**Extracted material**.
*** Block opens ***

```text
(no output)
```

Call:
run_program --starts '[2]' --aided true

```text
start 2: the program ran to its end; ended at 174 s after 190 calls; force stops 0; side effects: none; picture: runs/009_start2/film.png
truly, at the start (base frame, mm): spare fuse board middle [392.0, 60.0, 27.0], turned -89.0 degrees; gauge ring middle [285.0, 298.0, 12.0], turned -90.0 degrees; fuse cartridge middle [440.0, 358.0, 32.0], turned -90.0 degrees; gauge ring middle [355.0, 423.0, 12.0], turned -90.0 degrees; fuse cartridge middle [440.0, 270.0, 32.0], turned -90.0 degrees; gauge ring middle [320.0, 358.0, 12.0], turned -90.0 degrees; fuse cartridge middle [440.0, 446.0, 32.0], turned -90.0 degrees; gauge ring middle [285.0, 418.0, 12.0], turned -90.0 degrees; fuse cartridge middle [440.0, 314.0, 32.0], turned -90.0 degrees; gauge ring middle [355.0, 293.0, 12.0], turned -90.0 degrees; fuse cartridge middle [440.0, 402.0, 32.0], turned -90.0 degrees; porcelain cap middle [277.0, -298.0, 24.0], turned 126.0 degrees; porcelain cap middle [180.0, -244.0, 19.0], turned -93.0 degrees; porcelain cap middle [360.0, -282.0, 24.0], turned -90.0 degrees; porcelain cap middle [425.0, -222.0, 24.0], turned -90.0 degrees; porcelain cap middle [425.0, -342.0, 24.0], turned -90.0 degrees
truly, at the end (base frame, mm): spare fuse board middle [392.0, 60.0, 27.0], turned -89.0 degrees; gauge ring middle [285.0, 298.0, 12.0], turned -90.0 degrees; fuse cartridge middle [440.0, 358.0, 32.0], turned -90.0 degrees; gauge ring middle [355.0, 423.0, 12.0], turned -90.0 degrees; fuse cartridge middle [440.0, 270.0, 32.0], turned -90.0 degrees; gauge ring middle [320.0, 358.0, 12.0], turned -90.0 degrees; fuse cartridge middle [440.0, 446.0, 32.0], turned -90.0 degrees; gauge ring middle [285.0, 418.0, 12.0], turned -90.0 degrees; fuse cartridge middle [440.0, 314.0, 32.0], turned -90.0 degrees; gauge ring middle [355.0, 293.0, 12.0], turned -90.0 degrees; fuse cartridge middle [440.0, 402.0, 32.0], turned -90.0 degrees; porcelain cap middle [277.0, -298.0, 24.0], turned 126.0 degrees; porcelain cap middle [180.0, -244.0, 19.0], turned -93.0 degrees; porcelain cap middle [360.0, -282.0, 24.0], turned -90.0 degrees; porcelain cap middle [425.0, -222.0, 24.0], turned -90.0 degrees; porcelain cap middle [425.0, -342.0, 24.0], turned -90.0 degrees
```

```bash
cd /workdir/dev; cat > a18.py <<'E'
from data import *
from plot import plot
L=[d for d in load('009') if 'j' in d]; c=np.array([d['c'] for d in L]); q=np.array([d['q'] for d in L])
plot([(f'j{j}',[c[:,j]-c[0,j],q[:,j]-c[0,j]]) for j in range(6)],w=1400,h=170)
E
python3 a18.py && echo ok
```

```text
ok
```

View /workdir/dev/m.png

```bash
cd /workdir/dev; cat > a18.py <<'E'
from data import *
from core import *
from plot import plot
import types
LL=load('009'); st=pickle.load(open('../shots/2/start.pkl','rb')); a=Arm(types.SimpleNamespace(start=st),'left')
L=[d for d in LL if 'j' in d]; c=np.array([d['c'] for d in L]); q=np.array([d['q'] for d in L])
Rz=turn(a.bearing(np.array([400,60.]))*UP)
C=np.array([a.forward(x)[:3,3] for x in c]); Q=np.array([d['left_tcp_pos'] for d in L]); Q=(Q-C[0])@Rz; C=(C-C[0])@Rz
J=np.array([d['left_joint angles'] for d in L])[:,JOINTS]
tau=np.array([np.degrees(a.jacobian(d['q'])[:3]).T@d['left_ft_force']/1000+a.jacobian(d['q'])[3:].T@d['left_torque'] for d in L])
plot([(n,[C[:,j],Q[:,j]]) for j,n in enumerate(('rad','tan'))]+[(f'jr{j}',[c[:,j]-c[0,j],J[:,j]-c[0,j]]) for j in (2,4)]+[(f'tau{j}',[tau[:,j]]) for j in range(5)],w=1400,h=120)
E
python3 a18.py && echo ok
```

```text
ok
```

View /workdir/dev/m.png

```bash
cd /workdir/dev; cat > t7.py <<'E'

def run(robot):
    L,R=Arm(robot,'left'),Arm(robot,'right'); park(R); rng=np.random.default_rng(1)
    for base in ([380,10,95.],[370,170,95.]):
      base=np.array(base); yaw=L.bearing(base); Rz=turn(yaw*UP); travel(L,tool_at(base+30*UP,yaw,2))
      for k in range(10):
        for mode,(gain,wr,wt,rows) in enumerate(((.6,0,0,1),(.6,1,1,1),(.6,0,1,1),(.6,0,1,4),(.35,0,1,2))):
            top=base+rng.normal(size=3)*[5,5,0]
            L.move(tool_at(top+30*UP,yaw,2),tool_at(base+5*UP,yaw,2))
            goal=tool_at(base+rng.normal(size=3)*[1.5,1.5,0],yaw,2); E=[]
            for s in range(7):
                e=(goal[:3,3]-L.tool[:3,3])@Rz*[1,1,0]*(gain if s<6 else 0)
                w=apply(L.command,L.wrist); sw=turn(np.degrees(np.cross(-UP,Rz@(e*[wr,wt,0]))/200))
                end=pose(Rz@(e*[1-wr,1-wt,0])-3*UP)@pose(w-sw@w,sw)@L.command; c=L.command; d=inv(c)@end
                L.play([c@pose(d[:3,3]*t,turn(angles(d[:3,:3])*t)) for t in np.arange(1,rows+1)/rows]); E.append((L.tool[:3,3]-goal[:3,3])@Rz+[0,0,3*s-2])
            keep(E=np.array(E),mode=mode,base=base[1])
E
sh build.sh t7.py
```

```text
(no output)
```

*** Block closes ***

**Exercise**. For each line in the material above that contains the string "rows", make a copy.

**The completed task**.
        for mode,(gain,wr,wt,rows) in enumerate(((.6,0,0,1),(.6,1,1,1),(.6,0,1,1),(.6,0,1,4),(.35,0,1,2))):
                L.play([c@pose(d[:3,3]*t,turn(angles(d[:3,:3])*t)) for t in np.arange(1,rows+1)/rows]); E.append((L.tool[:3,3]-goal[:3,3])@Rz+[0,0,3*s-2])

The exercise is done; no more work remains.